The game is at its best, in the exciting sections at least, when you manage to barely avoid getting shot and make some narrow escape through very fast judgement and observation on the fly. It's funny for me of all people to be making flow theory-esque difficulty arguments, but the combat just didn't click for some reason. Still feels like a chore when you have no alternative but to use it and if you don't know the route in advance that trial and error-y aspect gets annoying. There's a marriage of level design and combat that seems to be missing a lot of the time for me (I spent so long trying to find a cool way down that staircase at the end of Convoy. But none of them really work once you get to the bottom. You really want to shoot the heavy gunners and you might as well progressively take out everyone on the way down if you're going to do that. I wanted an option to do Gambit esque derring do).
There's an element of playing the game you think you've got rather than the one in front of you in all this and I know I'm describing something of a holy grail of level design where everything clicks that really well worn gameplay genres can rarely achieve, never mind something as novel as this. But that's life I guess. I've kind of warmed to the puzzling/trick bits even though I thought they were irritating to start with. They could even spread out the action more next time and have more large adventuring sections, figuring out how to get from A to B (ie more of how most of the level groups start). The combat stuff; eh not sure what I'd tell them that's not totally subjective, but gimmee a shoulder/elbow bump or flying knee. Let me shove enemies into one another to put them off. I'm pretty sure I'd at least have a lot more fun with it that way.

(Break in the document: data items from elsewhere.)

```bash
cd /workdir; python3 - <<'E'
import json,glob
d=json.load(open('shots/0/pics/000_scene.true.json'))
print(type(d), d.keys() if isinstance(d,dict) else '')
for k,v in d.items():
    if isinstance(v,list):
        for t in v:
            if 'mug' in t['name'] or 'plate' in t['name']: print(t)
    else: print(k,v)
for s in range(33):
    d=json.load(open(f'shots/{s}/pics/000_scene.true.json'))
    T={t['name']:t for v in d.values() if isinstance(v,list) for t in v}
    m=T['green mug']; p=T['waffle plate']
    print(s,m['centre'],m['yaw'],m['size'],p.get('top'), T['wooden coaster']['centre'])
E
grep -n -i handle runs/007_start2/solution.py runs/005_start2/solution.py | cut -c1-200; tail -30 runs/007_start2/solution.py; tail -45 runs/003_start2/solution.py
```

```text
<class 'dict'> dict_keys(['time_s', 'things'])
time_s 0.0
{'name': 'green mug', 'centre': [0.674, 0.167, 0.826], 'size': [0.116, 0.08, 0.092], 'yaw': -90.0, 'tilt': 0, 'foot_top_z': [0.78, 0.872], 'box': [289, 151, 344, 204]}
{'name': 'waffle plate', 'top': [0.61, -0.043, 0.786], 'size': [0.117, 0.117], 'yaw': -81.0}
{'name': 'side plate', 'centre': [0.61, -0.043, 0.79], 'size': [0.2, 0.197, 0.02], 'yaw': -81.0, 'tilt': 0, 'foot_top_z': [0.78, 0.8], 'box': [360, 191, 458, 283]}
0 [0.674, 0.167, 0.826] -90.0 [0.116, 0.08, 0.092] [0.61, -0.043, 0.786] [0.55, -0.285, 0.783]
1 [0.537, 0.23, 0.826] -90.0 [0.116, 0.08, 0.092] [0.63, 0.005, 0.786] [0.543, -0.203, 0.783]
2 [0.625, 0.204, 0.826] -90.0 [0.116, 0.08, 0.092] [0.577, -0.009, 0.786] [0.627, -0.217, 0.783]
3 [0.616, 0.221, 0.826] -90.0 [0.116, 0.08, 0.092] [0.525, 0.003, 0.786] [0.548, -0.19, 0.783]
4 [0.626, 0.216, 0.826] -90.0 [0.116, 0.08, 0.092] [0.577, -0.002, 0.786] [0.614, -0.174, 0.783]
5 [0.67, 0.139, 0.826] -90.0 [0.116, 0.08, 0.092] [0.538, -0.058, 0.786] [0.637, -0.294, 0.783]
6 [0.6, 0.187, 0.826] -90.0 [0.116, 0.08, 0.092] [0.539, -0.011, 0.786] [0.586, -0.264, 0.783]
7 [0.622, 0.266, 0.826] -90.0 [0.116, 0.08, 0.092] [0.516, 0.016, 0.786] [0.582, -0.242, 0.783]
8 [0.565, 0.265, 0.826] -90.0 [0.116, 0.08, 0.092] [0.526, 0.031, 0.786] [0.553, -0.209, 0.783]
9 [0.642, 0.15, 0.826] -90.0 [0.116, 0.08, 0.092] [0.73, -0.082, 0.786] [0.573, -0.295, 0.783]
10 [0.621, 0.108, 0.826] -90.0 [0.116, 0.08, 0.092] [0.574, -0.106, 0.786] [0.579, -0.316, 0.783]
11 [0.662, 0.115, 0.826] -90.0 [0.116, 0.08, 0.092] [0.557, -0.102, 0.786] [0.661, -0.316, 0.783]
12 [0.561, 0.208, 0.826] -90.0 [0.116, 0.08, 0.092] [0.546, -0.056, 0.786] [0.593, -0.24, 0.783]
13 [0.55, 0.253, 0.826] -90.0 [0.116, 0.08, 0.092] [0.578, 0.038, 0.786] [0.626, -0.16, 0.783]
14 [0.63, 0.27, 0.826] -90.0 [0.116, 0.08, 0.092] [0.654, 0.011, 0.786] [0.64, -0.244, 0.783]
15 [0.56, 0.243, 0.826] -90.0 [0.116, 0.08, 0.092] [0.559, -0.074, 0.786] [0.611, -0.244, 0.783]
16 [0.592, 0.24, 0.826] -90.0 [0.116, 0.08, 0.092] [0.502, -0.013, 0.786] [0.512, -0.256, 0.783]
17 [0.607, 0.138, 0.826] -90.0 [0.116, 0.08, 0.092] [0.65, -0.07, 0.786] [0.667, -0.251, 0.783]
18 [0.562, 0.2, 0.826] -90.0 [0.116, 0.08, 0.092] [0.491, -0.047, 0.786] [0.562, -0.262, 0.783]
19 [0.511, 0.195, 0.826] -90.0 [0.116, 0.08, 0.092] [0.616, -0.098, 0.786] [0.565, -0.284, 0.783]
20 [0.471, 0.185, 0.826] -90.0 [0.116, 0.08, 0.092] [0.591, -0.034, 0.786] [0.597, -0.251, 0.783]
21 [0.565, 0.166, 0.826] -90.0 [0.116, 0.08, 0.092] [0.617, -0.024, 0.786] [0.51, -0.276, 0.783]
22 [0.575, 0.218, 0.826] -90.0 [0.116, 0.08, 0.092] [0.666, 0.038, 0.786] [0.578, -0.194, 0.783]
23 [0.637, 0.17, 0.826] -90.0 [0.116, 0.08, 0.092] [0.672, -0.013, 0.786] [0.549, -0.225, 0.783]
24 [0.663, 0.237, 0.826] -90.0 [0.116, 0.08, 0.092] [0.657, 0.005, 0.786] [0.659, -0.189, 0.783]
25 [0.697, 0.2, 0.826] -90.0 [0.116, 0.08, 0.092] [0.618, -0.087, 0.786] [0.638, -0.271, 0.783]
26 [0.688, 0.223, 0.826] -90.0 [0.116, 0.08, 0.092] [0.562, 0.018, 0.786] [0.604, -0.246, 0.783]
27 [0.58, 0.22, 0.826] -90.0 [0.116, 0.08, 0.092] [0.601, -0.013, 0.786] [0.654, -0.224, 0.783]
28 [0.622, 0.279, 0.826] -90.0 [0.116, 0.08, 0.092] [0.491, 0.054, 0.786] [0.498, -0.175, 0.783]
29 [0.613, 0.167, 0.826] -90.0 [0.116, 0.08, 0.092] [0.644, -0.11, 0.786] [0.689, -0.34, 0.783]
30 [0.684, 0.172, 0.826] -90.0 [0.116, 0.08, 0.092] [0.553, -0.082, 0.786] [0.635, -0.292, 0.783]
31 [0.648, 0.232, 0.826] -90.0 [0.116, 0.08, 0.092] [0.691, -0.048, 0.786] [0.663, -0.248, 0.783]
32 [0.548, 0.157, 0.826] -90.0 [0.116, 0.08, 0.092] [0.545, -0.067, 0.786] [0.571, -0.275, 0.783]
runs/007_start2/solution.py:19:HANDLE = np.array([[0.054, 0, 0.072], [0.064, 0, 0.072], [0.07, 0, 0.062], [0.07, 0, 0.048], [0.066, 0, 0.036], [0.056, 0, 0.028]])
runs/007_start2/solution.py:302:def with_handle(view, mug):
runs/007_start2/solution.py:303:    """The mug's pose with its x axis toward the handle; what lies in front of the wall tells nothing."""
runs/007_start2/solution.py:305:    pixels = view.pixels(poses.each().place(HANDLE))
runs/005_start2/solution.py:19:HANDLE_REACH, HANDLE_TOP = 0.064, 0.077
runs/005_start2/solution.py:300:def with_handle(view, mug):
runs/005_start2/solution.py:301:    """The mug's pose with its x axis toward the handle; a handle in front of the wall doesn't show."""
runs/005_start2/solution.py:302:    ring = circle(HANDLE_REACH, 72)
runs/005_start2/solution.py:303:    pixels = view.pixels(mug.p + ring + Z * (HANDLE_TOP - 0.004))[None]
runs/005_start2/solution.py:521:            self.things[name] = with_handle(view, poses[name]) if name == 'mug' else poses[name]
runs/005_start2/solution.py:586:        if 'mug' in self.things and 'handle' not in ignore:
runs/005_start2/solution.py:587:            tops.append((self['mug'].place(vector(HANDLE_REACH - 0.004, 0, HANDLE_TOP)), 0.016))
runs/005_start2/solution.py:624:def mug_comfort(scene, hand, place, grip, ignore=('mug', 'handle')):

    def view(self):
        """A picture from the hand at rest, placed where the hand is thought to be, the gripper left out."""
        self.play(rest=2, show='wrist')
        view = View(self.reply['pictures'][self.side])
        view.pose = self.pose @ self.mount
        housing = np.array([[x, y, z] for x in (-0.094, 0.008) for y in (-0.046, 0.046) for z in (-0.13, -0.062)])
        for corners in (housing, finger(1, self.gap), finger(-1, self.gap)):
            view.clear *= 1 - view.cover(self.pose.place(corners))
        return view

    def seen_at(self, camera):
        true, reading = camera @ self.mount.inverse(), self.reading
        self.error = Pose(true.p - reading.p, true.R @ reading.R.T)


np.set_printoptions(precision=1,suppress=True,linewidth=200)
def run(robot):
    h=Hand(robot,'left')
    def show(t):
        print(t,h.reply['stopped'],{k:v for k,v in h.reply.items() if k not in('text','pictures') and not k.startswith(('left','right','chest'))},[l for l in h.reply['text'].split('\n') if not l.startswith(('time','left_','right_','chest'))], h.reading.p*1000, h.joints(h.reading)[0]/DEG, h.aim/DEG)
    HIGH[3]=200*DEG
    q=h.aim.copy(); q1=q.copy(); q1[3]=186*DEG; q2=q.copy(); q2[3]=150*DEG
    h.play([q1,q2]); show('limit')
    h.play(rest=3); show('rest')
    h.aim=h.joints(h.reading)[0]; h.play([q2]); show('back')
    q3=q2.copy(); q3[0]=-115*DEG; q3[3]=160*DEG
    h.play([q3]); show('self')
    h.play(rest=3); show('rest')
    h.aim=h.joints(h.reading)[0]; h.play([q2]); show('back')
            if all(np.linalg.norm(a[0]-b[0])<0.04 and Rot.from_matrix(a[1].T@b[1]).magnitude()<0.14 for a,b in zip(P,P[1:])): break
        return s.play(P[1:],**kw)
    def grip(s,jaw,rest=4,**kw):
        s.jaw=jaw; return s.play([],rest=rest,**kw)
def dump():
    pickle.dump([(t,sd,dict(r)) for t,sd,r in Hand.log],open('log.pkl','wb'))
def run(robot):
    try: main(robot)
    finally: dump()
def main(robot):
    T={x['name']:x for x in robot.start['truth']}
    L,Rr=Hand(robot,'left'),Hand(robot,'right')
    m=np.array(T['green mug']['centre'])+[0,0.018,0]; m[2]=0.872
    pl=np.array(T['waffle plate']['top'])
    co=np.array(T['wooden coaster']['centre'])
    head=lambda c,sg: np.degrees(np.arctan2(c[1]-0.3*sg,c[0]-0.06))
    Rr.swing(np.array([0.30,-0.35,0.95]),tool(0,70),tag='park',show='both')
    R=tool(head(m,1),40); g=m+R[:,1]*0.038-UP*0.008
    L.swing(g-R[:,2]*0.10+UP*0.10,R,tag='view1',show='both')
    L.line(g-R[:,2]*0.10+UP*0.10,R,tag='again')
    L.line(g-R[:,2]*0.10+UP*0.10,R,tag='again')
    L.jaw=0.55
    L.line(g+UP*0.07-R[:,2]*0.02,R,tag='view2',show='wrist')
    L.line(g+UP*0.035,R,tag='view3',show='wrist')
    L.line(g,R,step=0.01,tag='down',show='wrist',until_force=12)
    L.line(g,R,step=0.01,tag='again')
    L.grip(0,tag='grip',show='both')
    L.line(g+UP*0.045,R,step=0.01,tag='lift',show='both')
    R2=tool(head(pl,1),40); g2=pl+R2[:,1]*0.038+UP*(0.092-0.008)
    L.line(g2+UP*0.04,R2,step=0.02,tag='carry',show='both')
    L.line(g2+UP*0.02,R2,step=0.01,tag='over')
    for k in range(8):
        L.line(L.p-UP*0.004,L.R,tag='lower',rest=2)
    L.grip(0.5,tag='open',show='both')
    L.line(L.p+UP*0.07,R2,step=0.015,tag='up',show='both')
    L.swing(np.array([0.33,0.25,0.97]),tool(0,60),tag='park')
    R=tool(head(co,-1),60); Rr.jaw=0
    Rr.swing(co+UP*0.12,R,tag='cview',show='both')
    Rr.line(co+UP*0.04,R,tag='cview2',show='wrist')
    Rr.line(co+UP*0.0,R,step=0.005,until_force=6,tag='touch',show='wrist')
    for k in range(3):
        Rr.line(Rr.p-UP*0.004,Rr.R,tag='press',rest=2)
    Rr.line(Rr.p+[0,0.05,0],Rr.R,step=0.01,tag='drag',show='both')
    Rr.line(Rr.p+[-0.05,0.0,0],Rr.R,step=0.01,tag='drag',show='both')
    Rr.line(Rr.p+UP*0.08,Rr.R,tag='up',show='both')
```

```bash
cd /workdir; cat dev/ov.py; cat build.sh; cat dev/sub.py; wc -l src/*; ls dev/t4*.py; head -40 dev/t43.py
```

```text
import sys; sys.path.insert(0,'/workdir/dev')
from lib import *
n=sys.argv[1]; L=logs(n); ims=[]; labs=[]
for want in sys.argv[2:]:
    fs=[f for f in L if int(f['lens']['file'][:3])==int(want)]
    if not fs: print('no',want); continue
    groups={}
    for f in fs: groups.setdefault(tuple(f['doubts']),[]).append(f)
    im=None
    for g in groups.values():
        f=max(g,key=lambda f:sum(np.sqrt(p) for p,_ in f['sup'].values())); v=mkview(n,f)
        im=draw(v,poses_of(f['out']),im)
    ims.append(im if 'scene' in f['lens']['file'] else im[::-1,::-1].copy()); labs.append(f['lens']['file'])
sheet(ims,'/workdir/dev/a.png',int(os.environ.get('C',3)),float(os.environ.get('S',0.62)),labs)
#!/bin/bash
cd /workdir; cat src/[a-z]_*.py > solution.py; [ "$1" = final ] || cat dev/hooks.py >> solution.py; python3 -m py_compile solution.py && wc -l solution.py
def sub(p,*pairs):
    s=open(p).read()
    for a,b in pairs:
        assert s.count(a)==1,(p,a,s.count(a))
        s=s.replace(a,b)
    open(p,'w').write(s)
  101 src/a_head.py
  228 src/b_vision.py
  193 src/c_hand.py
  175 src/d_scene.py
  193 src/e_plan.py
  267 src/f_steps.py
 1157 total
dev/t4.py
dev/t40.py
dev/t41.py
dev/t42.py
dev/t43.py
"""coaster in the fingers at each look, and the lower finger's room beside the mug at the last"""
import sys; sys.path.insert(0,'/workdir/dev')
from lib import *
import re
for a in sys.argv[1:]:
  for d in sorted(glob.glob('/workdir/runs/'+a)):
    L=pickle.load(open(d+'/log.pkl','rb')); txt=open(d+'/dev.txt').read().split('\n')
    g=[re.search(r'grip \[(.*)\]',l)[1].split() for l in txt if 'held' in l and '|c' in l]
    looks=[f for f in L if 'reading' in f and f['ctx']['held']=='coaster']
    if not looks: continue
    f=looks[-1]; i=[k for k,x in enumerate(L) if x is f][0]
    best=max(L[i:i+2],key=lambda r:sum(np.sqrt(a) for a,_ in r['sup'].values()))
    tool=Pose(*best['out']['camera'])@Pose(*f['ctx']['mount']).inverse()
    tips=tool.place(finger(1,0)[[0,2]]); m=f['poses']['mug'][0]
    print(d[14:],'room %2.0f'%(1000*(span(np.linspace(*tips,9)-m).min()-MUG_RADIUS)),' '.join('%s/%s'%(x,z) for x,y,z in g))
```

I'm pretty sure there were some extra moves in there, I managed to drop down from above on some enemy and knock him out that way, all with a custom animation and all, and there's some impossible to create move where you grab one enemy and kick some other.
for me it was all in the disarms though.
gunplay felt very attached on though, like it wasn't part of the game at first.
june gloom on 14/3/2010 at 09:03
You know, almost 2 years later, can Fragony finally fix the goddamn title? Especially since the article he linked in the original post has the proper naming, so it's not like he can blame it on a journalist getting it wrong? It's been driving me nuts for ages.